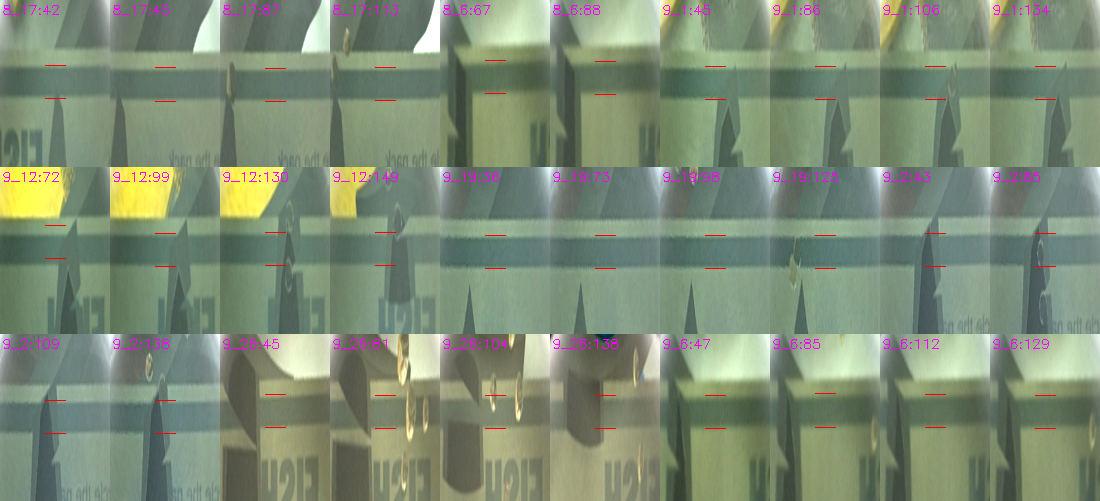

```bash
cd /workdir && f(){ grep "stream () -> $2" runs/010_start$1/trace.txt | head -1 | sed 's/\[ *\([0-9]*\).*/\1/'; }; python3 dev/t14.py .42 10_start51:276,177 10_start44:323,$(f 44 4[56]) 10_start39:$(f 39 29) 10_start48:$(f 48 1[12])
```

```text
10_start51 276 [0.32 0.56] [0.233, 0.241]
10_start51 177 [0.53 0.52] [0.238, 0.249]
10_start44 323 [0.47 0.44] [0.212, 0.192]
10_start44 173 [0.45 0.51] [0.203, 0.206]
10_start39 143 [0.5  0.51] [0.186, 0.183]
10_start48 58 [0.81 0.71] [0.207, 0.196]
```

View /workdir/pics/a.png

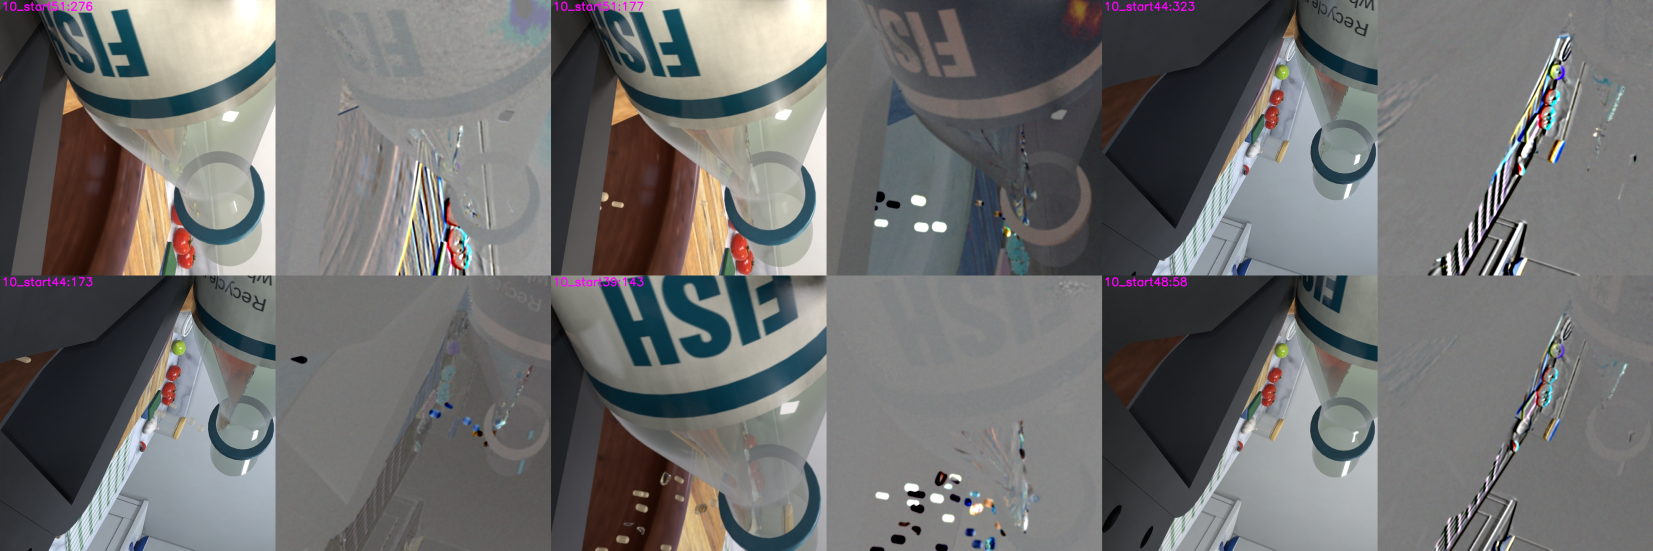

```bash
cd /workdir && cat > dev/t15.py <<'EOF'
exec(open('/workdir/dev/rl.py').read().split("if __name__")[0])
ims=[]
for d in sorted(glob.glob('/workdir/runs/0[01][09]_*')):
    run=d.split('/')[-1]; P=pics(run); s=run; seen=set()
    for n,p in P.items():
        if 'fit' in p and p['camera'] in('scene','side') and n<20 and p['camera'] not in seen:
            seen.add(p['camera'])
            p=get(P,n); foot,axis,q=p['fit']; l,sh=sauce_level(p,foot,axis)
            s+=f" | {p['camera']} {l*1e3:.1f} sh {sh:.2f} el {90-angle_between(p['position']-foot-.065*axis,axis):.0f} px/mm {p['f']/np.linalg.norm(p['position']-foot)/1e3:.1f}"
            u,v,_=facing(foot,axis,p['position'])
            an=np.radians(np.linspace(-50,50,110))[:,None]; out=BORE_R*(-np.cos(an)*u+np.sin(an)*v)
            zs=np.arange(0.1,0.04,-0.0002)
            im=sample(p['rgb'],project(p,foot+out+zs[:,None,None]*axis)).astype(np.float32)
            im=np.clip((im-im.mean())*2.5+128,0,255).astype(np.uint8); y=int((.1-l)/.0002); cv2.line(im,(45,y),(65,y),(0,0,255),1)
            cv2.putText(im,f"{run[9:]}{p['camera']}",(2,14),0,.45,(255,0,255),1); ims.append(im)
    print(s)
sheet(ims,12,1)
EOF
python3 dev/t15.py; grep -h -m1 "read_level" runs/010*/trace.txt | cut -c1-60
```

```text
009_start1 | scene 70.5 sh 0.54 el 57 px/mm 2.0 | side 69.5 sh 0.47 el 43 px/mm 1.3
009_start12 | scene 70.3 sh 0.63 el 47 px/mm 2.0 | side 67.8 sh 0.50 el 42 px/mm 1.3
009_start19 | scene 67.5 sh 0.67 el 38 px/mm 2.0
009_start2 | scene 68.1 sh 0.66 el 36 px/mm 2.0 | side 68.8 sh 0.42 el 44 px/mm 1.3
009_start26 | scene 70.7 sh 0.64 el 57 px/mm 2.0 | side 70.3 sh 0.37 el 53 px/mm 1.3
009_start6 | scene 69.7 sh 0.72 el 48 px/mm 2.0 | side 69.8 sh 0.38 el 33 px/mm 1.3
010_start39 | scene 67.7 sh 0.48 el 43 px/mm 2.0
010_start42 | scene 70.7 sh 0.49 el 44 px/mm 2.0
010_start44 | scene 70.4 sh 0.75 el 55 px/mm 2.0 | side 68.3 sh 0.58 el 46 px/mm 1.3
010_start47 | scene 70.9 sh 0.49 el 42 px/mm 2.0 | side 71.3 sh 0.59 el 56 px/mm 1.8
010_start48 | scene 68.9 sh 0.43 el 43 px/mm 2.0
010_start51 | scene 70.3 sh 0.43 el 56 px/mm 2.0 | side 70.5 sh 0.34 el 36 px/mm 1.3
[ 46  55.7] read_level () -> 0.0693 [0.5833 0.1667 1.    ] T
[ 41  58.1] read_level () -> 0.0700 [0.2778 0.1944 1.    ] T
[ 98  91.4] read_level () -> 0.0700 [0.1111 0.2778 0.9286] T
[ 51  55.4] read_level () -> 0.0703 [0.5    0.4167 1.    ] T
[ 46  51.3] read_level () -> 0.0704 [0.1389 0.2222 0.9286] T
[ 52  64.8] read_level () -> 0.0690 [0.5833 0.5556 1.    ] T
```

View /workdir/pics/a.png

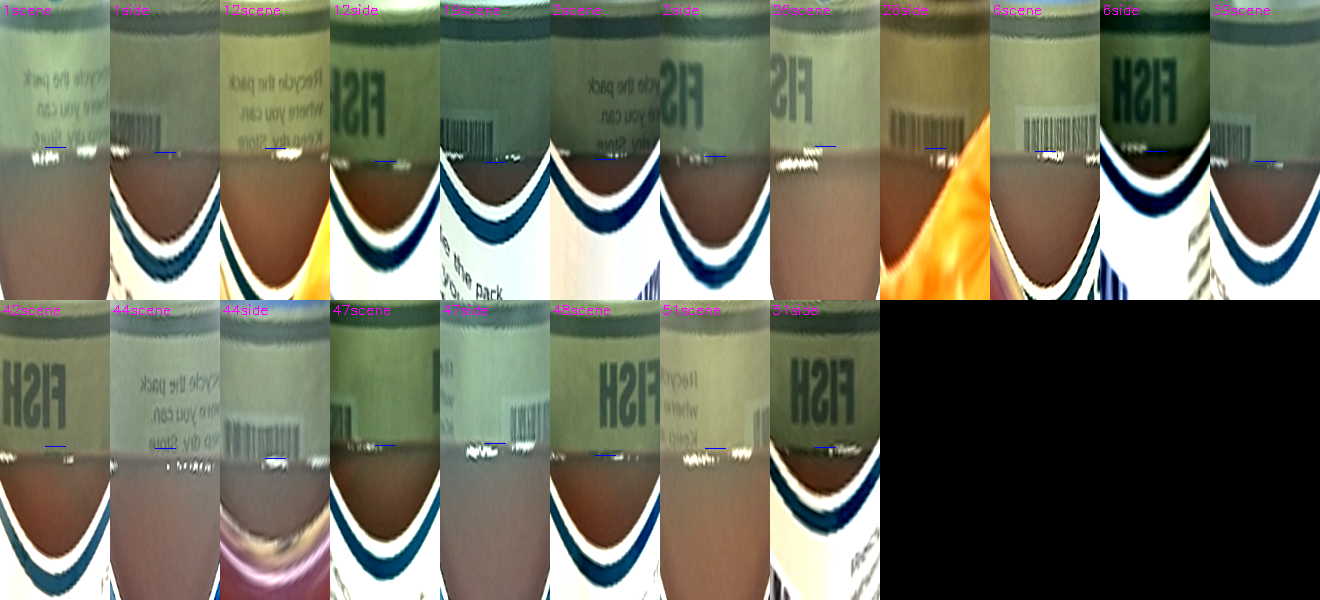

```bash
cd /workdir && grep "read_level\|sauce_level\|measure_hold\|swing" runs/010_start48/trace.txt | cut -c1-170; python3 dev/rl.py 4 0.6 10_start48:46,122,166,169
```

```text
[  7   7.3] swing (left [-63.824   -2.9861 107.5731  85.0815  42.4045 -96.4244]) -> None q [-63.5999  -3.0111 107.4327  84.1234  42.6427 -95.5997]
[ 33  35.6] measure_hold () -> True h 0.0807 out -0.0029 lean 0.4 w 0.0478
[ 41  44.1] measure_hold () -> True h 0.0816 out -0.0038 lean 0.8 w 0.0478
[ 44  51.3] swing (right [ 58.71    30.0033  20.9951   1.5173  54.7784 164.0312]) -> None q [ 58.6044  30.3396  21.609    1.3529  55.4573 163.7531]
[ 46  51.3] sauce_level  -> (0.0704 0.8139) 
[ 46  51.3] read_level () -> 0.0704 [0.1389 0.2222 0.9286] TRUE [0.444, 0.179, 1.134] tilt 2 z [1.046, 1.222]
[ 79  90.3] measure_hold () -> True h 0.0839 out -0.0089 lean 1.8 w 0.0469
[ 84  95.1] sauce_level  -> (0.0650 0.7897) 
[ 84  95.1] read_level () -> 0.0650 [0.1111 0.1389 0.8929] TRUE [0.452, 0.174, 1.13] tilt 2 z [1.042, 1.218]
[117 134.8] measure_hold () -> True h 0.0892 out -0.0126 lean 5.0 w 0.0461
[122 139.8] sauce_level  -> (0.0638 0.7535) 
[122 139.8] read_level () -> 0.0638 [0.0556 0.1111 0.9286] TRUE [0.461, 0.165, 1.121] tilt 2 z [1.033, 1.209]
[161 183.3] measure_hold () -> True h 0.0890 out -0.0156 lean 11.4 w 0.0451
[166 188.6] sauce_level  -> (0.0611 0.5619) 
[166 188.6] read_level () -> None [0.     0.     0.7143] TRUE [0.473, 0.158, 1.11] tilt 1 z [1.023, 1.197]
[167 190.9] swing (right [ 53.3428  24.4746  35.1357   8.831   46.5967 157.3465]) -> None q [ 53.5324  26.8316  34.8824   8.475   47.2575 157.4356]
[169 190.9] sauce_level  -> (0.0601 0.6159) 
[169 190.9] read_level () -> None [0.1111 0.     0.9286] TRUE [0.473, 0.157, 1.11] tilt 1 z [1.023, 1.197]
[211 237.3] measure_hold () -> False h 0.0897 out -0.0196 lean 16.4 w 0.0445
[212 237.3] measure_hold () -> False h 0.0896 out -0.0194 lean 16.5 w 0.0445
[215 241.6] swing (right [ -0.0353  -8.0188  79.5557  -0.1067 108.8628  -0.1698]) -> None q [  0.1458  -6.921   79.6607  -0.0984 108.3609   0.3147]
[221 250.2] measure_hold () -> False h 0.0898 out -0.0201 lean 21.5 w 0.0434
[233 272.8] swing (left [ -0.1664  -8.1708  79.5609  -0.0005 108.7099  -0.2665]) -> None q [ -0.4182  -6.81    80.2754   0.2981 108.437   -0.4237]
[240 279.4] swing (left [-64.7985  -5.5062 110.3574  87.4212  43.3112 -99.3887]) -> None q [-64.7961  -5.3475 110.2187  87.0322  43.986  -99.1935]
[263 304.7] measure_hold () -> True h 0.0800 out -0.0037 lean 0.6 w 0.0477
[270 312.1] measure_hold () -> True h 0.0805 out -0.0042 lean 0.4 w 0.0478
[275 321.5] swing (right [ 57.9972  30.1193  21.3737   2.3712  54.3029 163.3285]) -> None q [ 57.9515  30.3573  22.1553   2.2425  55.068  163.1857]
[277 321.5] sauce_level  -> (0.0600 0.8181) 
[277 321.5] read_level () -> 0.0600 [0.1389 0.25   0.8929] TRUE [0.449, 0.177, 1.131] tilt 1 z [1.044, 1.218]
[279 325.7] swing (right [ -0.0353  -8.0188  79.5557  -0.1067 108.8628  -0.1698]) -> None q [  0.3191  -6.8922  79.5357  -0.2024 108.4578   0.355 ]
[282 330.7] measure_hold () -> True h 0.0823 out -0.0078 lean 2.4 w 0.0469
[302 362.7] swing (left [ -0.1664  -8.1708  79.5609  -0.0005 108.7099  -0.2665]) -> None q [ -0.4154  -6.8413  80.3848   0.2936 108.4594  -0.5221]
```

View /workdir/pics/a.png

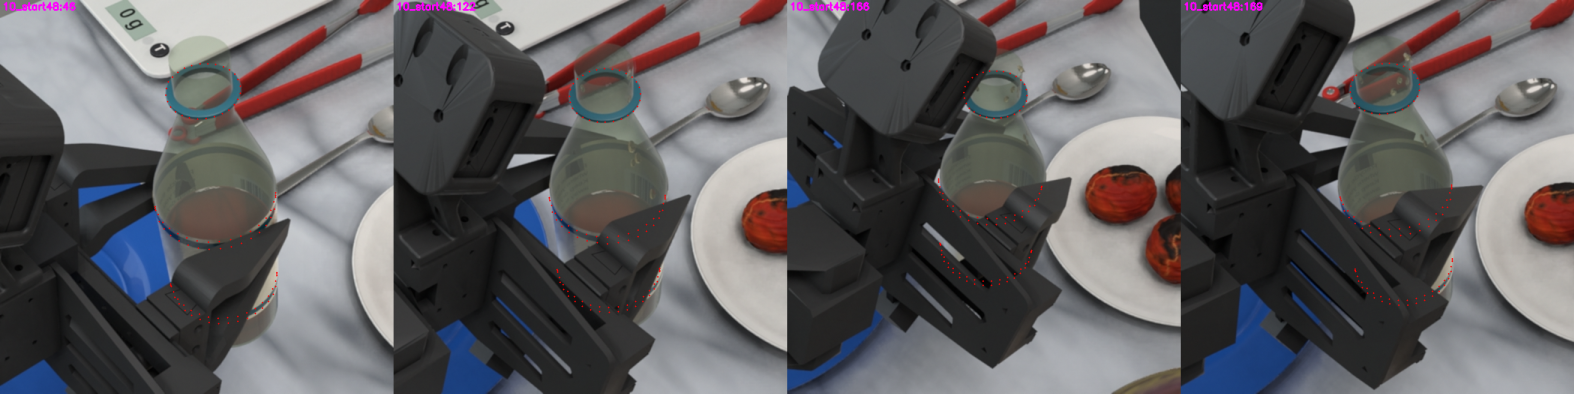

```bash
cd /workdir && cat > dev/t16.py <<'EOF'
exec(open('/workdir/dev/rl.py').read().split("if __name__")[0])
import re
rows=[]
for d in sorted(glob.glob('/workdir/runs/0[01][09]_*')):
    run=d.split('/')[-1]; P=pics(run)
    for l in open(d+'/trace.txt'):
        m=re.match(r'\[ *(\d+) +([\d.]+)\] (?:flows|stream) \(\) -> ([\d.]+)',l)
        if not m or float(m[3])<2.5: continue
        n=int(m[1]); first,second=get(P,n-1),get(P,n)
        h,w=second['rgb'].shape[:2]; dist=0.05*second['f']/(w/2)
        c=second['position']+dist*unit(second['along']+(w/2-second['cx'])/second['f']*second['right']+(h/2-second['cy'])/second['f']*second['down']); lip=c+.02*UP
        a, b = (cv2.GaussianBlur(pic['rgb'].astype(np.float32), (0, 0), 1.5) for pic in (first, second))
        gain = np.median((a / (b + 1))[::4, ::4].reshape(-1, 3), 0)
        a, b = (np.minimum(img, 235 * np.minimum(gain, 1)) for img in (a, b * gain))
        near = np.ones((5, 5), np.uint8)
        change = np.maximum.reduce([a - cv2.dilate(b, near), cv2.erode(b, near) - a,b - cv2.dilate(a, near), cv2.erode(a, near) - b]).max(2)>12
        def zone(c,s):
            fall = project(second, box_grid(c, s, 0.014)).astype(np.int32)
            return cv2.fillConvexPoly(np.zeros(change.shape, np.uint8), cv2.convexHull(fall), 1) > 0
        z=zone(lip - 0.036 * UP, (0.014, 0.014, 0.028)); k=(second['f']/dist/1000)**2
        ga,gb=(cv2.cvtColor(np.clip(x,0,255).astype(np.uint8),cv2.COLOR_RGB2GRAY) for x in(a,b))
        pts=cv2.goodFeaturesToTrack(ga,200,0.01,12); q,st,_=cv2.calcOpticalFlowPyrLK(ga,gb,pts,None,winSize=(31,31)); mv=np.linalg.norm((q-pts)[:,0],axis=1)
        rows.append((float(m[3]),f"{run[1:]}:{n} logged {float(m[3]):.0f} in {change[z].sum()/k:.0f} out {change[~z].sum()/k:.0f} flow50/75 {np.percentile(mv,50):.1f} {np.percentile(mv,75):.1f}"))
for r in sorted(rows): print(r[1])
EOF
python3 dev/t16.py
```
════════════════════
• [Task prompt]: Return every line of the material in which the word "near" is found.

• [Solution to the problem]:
        near = np.ones((5, 5), np.uint8)
        change = np.maximum.reduce([a - cv2.dilate(b, near), cv2.erode(b, near) - a,b - cv2.dilate(a, near), cv2.erode(a, near) - b]).max(2)>12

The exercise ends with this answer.